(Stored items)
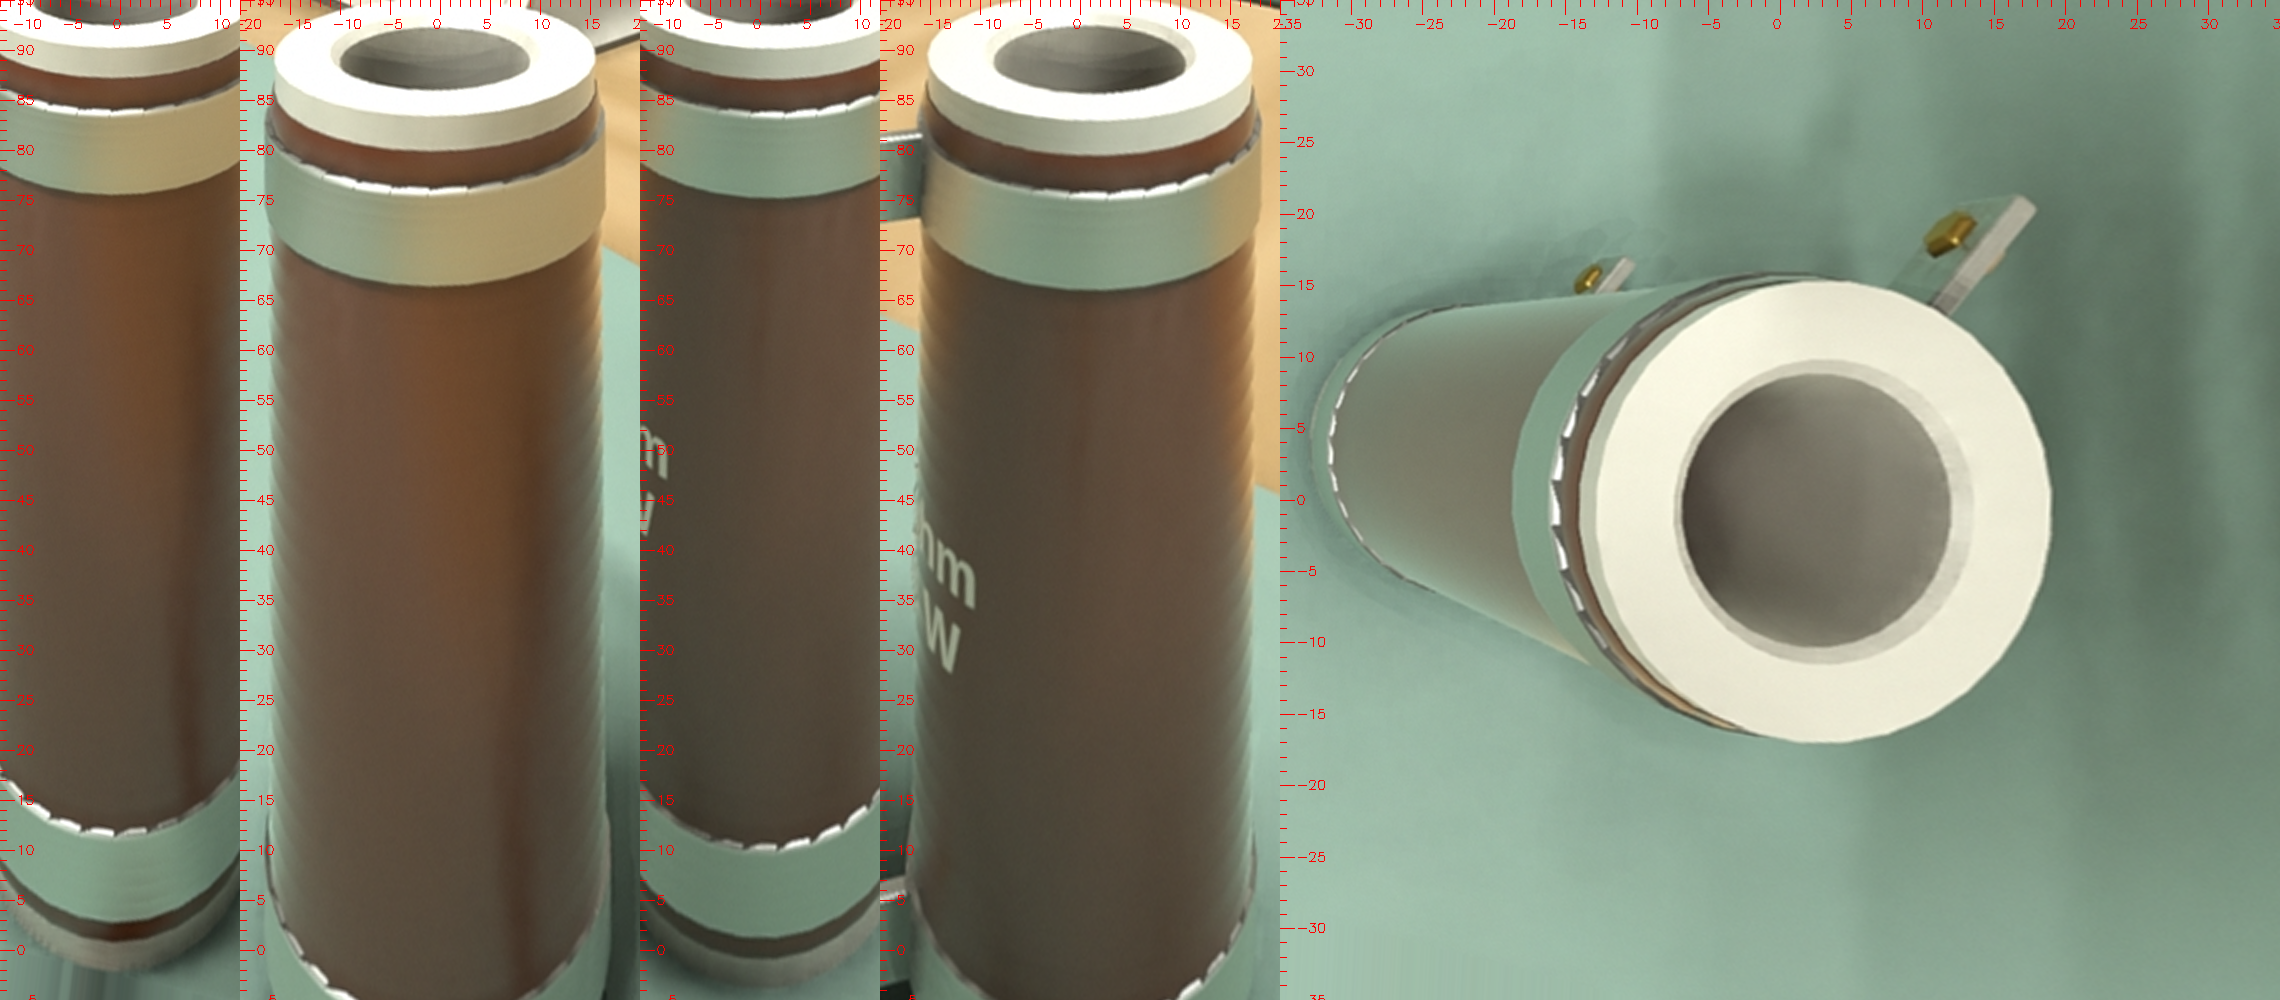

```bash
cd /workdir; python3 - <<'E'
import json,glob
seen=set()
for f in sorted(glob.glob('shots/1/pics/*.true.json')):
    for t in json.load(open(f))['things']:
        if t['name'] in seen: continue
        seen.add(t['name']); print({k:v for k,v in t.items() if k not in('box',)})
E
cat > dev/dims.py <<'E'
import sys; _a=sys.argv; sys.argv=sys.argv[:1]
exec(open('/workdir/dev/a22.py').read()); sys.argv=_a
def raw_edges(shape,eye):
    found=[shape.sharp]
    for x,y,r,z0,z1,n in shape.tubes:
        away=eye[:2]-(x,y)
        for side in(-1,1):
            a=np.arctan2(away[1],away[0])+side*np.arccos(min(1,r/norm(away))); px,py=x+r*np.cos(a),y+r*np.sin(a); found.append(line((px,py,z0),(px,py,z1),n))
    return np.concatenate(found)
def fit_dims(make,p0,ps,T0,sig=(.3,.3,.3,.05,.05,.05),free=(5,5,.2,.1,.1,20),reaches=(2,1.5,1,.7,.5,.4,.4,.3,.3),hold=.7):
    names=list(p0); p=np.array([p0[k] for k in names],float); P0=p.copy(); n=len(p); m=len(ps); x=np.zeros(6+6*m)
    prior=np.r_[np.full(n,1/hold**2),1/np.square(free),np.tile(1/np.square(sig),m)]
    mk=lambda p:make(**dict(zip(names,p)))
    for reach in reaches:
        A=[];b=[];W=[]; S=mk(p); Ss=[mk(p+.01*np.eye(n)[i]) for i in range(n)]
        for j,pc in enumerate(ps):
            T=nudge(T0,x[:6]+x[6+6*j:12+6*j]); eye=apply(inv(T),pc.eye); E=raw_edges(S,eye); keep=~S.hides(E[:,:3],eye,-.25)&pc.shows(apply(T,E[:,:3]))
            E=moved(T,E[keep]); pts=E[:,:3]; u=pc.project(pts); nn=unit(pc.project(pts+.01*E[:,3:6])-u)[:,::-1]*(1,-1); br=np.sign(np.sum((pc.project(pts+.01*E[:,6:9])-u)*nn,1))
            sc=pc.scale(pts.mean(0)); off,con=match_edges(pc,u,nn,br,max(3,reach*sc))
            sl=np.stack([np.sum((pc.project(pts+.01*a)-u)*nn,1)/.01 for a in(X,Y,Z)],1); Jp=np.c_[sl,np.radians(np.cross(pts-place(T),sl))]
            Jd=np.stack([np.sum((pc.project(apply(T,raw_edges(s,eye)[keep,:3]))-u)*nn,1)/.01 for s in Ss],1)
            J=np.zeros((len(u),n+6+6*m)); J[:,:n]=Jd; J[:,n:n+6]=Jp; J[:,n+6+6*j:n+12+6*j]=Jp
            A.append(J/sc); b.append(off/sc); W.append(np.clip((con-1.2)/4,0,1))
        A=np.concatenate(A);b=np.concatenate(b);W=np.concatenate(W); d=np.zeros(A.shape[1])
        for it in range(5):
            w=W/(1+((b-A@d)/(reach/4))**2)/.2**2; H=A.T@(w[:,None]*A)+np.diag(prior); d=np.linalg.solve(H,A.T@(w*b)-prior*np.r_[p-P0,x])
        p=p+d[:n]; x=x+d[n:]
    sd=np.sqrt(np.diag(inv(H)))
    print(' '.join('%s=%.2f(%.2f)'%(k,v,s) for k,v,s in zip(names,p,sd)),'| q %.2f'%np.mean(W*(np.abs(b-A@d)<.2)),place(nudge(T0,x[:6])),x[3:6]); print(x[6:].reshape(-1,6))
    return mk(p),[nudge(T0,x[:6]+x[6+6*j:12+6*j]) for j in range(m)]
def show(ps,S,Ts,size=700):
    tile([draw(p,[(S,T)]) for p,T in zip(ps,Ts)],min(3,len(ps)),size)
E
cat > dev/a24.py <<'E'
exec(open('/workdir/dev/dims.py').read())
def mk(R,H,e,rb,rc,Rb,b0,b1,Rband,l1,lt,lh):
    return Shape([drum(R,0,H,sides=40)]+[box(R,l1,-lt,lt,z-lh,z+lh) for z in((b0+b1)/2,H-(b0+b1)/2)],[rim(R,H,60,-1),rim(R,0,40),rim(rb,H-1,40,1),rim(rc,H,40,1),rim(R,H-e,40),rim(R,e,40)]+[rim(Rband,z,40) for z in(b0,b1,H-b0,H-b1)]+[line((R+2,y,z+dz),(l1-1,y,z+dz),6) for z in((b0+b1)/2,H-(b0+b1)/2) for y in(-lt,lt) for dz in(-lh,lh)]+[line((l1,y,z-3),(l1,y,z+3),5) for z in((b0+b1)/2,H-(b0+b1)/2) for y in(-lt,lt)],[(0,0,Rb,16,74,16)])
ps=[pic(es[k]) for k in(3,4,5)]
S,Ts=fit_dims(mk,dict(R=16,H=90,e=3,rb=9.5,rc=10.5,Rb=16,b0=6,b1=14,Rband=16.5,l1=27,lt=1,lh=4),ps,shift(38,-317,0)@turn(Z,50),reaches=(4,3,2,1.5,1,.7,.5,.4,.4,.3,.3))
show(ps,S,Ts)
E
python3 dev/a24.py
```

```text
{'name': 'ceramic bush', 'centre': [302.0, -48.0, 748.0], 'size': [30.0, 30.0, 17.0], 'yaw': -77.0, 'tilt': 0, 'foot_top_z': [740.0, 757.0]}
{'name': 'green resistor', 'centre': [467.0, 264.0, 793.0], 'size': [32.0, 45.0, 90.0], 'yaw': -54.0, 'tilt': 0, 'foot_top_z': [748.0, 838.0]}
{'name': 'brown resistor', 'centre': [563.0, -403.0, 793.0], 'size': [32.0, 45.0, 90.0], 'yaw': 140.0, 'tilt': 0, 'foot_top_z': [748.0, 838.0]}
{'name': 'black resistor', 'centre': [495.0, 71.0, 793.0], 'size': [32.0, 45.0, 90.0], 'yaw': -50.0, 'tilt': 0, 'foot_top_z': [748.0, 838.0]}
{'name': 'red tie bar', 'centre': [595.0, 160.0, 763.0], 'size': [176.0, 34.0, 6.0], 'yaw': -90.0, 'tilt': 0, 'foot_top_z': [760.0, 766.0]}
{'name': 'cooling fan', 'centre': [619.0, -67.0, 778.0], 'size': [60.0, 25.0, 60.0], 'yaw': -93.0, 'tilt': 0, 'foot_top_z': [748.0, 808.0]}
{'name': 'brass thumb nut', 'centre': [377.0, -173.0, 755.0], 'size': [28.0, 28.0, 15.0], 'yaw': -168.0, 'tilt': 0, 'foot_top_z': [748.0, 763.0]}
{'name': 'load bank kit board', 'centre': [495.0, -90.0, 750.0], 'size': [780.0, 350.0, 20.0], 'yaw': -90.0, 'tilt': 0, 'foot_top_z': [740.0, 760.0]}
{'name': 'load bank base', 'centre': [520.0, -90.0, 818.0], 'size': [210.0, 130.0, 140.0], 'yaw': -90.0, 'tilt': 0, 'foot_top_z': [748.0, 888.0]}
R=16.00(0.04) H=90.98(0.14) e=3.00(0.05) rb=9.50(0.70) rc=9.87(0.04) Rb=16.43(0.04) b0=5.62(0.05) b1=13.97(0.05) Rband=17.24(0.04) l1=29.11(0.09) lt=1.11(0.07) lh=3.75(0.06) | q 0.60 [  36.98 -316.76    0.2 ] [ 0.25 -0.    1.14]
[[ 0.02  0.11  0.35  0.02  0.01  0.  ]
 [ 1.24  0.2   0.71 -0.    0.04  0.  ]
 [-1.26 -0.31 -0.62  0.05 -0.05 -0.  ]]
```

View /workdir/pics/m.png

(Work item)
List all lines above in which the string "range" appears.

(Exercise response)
        A=[];b=[];W=[]; S=mk(p); Ss=[mk(p+.01*np.eye(n)[i]) for i in range(n)]
        for it in range(5):
    return mk(p),[nudge(T0,x[:6]+x[6+6*j:12+6*j]) for j in range(m)]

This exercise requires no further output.